Tous les journaux ne traitent pas les nouvelles sous le même angle. Comme nous l'avons souligné hier, Le Courrier du Canada a plutôt insisté sur le processus lié à l'enquête préliminaire.
Le Courrier de Saint-Hyacinthe, dans son édition du 14 décembre 1897, choisit plutôt de raconter l'événement à travers le témoignage de Pasquale Camparoni, un des Italiens blessés le jour du drame. Voici donc l'affaire telle que rapportée dans ce journal.
«Je suis allé, mercredi soir, à l'heure de la malle, chez M. Bissonnette, marchand, qui tient le bureau de poste. J'allais là pour demander si j'avais des lettres et acheter de la bière. J'étais en compagnie de Grieco qui a été tué et de George Ferrari, un autre de mes compatriotes qui a été blessé dans la bagarre, mais moins que moi.
Dans le magasin nous avons rencontré Gédéon Deguire et Joseph Lalonde. Ce dernier est venu nous demander vingt cinq cents à emprunter. Nous lui avons demandé ce qu'il voulait en faire et il a répondu que c'était pour prendre un coup. Nous ne lui avons pas prêté 25 cents mais lui avons dit d'attendre que nous avions acheté de la bière et que nous lui payerions la traite. Comme nous parlions ainsi, M. Bissonnette arriva avec six bouteilles de bière. J'en pris trois bouteilles et Grieco les autres. Nous sommes sortis tous ensemble, Deguire et Lalonde derrière nous.
À peine nous trouvions nous dehors que Lalonde saisit Grieco à la poitrine et lui donnant une vigoureuse poussée le fit tomber en bas de la galerie dans la neige. Les bouteilles tombèrent aussi, mais je ne crois pas qu'elles se cassèrent. En bas de la galerie commença alors une luttre générale. Plusieurs coups de poings furent échangés. Ferrari fut blessé au commencement de la bagarre. À un moment donné, Lalonde ramassa une bouteille par terre et en frappa violemment Grieco à la tête.

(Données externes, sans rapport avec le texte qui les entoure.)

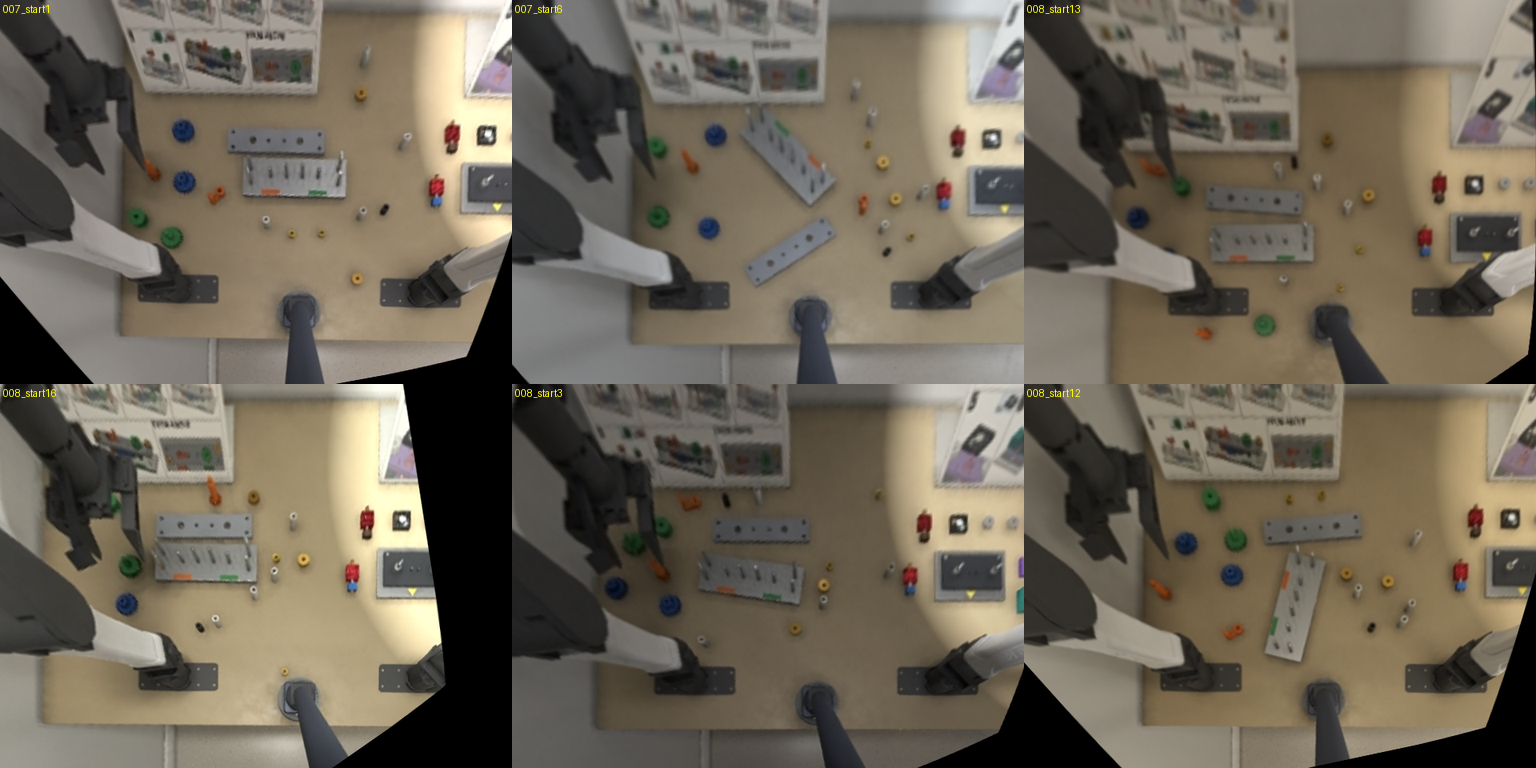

Grieco s'affaissa immédiatement et la lutte continua entre les autres. C'est pendant cette dernière partie de la bagarre que j'ai été frappé. J'ai reçu plusieurs coups de poings dans la figure et finalement deguire ou Lalonde, je ne sais pas lequel, car je ne les connais bien et je n'ai pu rien distinguer, me frappa d'un coup de bouteille et je tombai, sans connaissance. Je ne me rappelle rien de ce qui s'est passé après. »
L'article précise ensuite que Camparoni avait plusieurs blessures à la figure et sur la tête. À un moment, on l'avait même cru mortellement blessé. Celui-ci s'en est toutefois tiré et fut le témoin-clé de l'affaire.